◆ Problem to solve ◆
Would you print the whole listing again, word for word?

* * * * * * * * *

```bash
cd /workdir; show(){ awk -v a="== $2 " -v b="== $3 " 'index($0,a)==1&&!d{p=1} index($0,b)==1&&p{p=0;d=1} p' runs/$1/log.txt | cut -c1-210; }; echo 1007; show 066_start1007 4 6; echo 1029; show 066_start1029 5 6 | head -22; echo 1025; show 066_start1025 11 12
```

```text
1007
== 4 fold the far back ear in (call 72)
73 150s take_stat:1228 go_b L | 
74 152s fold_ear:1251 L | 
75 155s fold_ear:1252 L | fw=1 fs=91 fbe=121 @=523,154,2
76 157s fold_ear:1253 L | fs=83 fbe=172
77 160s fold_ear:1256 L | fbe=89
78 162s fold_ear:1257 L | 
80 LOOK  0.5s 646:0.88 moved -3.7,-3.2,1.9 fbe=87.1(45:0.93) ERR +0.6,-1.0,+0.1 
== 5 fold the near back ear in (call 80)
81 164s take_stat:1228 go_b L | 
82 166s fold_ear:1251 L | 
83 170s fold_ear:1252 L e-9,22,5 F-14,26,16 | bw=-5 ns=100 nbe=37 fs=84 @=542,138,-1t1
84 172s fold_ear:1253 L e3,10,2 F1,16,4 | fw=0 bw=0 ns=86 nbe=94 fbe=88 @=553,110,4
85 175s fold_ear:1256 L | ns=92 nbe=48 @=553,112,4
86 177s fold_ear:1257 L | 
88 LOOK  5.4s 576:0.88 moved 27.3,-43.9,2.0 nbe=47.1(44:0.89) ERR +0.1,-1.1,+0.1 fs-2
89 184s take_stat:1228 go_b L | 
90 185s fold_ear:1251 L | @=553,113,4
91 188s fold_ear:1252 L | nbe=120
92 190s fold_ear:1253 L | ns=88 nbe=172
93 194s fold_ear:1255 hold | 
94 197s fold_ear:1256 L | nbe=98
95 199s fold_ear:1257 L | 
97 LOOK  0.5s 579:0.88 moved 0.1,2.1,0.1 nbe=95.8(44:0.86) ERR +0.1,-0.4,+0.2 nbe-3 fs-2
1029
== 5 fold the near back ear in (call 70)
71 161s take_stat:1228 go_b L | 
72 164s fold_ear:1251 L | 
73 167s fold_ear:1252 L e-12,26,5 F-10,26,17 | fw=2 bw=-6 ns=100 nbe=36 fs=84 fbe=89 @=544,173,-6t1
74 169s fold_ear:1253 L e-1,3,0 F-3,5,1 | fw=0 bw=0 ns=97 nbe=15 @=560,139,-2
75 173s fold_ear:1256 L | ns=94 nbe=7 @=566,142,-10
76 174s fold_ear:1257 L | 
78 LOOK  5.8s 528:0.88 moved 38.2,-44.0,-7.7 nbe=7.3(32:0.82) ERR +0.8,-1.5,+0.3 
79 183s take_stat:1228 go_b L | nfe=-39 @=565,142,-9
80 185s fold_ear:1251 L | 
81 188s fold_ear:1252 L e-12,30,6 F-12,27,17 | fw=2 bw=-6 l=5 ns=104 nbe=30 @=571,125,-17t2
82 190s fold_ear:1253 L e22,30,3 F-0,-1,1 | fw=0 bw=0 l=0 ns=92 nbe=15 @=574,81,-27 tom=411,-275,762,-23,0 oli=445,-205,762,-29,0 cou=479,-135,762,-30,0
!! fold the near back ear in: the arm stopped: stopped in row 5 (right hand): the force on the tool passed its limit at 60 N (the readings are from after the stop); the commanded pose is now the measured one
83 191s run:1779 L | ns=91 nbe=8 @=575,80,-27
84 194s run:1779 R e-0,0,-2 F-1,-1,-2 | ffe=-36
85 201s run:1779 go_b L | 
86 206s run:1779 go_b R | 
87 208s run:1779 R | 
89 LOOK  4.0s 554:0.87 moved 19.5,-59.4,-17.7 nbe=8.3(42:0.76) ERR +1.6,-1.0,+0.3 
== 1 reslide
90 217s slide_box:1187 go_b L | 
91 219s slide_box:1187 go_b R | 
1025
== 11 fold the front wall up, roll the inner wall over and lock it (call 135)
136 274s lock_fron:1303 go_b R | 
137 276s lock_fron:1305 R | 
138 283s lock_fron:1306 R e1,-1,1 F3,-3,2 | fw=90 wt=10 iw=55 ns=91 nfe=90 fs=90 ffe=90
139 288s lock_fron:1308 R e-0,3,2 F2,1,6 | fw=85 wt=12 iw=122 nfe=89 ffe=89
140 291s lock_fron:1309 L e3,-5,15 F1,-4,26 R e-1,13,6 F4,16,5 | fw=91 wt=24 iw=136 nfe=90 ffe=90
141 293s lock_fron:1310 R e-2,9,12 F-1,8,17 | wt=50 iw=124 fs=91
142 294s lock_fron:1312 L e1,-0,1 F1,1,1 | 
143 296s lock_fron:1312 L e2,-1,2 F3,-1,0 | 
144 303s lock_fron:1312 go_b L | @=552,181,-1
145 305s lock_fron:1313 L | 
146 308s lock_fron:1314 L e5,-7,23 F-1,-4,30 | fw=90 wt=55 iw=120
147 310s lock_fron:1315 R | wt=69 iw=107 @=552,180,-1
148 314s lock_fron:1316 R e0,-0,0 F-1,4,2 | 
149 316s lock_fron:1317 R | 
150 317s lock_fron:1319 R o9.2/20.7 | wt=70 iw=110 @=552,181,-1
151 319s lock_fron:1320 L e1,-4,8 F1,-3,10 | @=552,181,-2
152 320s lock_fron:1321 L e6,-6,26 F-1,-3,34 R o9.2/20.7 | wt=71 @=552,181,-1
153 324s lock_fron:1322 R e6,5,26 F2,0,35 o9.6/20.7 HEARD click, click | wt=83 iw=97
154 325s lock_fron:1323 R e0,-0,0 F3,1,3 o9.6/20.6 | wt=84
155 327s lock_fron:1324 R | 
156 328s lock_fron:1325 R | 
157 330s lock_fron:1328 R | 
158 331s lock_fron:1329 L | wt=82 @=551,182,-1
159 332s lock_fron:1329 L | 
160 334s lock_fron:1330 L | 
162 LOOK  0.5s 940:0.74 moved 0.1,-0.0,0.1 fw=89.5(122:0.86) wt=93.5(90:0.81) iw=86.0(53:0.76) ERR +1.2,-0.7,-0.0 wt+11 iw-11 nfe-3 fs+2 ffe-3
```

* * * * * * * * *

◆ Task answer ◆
```bash
cd /workdir; show(){ awk -v a="== $2 " -v b="== $3 " 'index($0,a)==1&&!d{p=1} index($0,b)==1&&p{p=0;d=1} p' runs/$1/log.txt | cut -c1-210; }; echo 1007; show 066_start1007 4 6; echo 1029; show 066_start1029 5 6 | head -22; echo 1025; show 066_start1025 11 12
```

```text
1007
== 4 fold the far back ear in (call 72)
73 150s take_stat:1228 go_b L | 
74 152s fold_ear:1251 L | 
75 155s fold_ear:1252 L | fw=1 fs=91 fbe=121 @=523,154,2
76 157s fold_ear:1253 L | fs=83 fbe=172
77 160s fold_ear:1256 L | fbe=89
78 162s fold_ear:1257 L | 
80 LOOK  0.5s 646:0.88 moved -3.7,-3.2,1.9 fbe=87.1(45:0.93) ERR +0.6,-1.0,+0.1 
== 5 fold the near back ear in (call 80)
81 164s take_stat:1228 go_b L | 
82 166s fold_ear:1251 L | 
83 170s fold_ear:1252 L e-9,22,5 F-14,26,16 | bw=-5 ns=100 nbe=37 fs=84 @=542,138,-1t1
84 172s fold_ear:1253 L e3,10,2 F1,16,4 | fw=0 bw=0 ns=86 nbe=94 fbe=88 @=553,110,4
85 175s fold_ear:1256 L | ns=92 nbe=48 @=553,112,4
86 177s fold_ear:1257 L | 
88 LOOK  5.4s 576:0.88 moved 27.3,-43.9,2.0 nbe=47.1(44:0.89) ERR +0.1,-1.1,+0.1 fs-2
89 184s take_stat:1228 go_b L | 
90 185s fold_ear:1251 L | @=553,113,4
91 188s fold_ear:1252 L | nbe=120
92 190s fold_ear:1253 L | ns=88 nbe=172
93 194s fold_ear:1255 hold | 
94 197s fold_ear:1256 L | nbe=98
95 199s fold_ear:1257 L | 
97 LOOK  0.5s 579:0.88 moved 0.1,2.1,0.1 nbe=95.8(44:0.86) ERR +0.1,-0.4,+0.2 nbe-3 fs-2
1029
== 5 fold the near back ear in (call 70)
71 161s take_stat:1228 go_b L | 
72 164s fold_ear:1251 L | 
73 167s fold_ear:1252 L e-12,26,5 F-10,26,17 | fw=2 bw=-6 ns=100 nbe=36 fs=84 fbe=89 @=544,173,-6t1
74 169s fold_ear:1253 L e-1,3,0 F-3,5,1 | fw=0 bw=0 ns=97 nbe=15 @=560,139,-2
75 173s fold_ear:1256 L | ns=94 nbe=7 @=566,142,-10
76 174s fold_ear:1257 L | 
78 LOOK  5.8s 528:0.88 moved 38.2,-44.0,-7.7 nbe=7.3(32:0.82) ERR +0.8,-1.5,+0.3 
79 183s take_stat:1228 go_b L | nfe=-39 @=565,142,-9
80 185s fold_ear:1251 L | 
81 188s fold_ear:1252 L e-12,30,6 F-12,27,17 | fw=2 bw=-6 l=5 ns=104 nbe=30 @=571,125,-17t2
82 190s fold_ear:1253 L e22,30,3 F-0,-1,1 | fw=0 bw=0 l=0 ns=92 nbe=15 @=574,81,-27 tom=411,-275,762,-23,0 oli=445,-205,762,-29,0 cou=479,-135,762,-30,0
!! fold the near back ear in: the arm stopped: stopped in row 5 (right hand): the force on the tool passed its limit at 60 N (the readings are from after the stop); the commanded pose is now the measured one
83 191s run:1779 L | ns=91 nbe=8 @=575,80,-27
84 194s run:1779 R e-0,0,-2 F-1,-1,-2 | ffe=-36
85 201s run:1779 go_b L | 
86 206s run:1779 go_b R | 
87 208s run:1779 R | 
89 LOOK  4.0s 554:0.87 moved 19.5,-59.4,-17.7 nbe=8.3(42:0.76) ERR +1.6,-1.0,+0.3 
== 1 reslide
90 217s slide_box:1187 go_b L | 
91 219s slide_box:1187 go_b R | 
1025
== 11 fold the front wall up, roll the inner wall over and lock it (call 135)
136 274s lock_fron:1303 go_b R | 
137 276s lock_fron:1305 R | 
138 283s lock_fron:1306 R e1,-1,1 F3,-3,2 | fw=90 wt=10 iw=55 ns=91 nfe=90 fs=90 ffe=90
139 288s lock_fron:1308 R e-0,3,2 F2,1,6 | fw=85 wt=12 iw=122 nfe=89 ffe=89
140 291s lock_fron:1309 L e3,-5,15 F1,-4,26 R e-1,13,6 F4,16,5 | fw=91 wt=24 iw=136 nfe=90 ffe=90
141 293s lock_fron:1310 R e-2,9,12 F-1,8,17 | wt=50 iw=124 fs=91
142 294s lock_fron:1312 L e1,-0,1 F1,1,1 | 
143 296s lock_fron:1312 L e2,-1,2 F3,-1,0 | 
144 303s lock_fron:1312 go_b L | @=552,181,-1
145 305s lock_fron:1313 L | 
146 308s lock_fron:1314 L e5,-7,23 F-1,-4,30 | fw=90 wt=55 iw=120
147 310s lock_fron:1315 R | wt=69 iw=107 @=552,180,-1
148 314s lock_fron:1316 R e0,-0,0 F-1,4,2 | 
149 316s lock_fron:1317 R | 
150 317s lock_fron:1319 R o9.2/20.7 | wt=70 iw=110 @=552,181,-1
151 319s lock_fron:1320 L e1,-4,8 F1,-3,10 | @=552,181,-2
152 320s lock_fron:1321 L e6,-6,26 F-1,-3,34 R o9.2/20.7 | wt=71 @=552,181,-1
153 324s lock_fron:1322 R e6,5,26 F2,0,35 o9.6/20.7 HEARD click, click | wt=83 iw=97
154 325s lock_fron:1323 R e0,-0,0 F3,1,3 o9.6/20.6 | wt=84
155 327s lock_fron:1324 R | 
156 328s lock_fron:1325 R | 
157 330s lock_fron:1328 R | 
158 331s lock_fron:1329 L | wt=82 @=551,182,-1
159 332s lock_fron:1329 L | 
160 334s lock_fron:1330 L | 
162 LOOK  0.5s 940:0.74 moved 0.1,-0.0,0.1 fw=89.5(122:0.86) wt=93.5(90:0.81) iw=86.0(53:0.76) ERR +1.2,-0.7,-0.0 wt+11 iw-11 nfe-3 fs+2 ffe-3
```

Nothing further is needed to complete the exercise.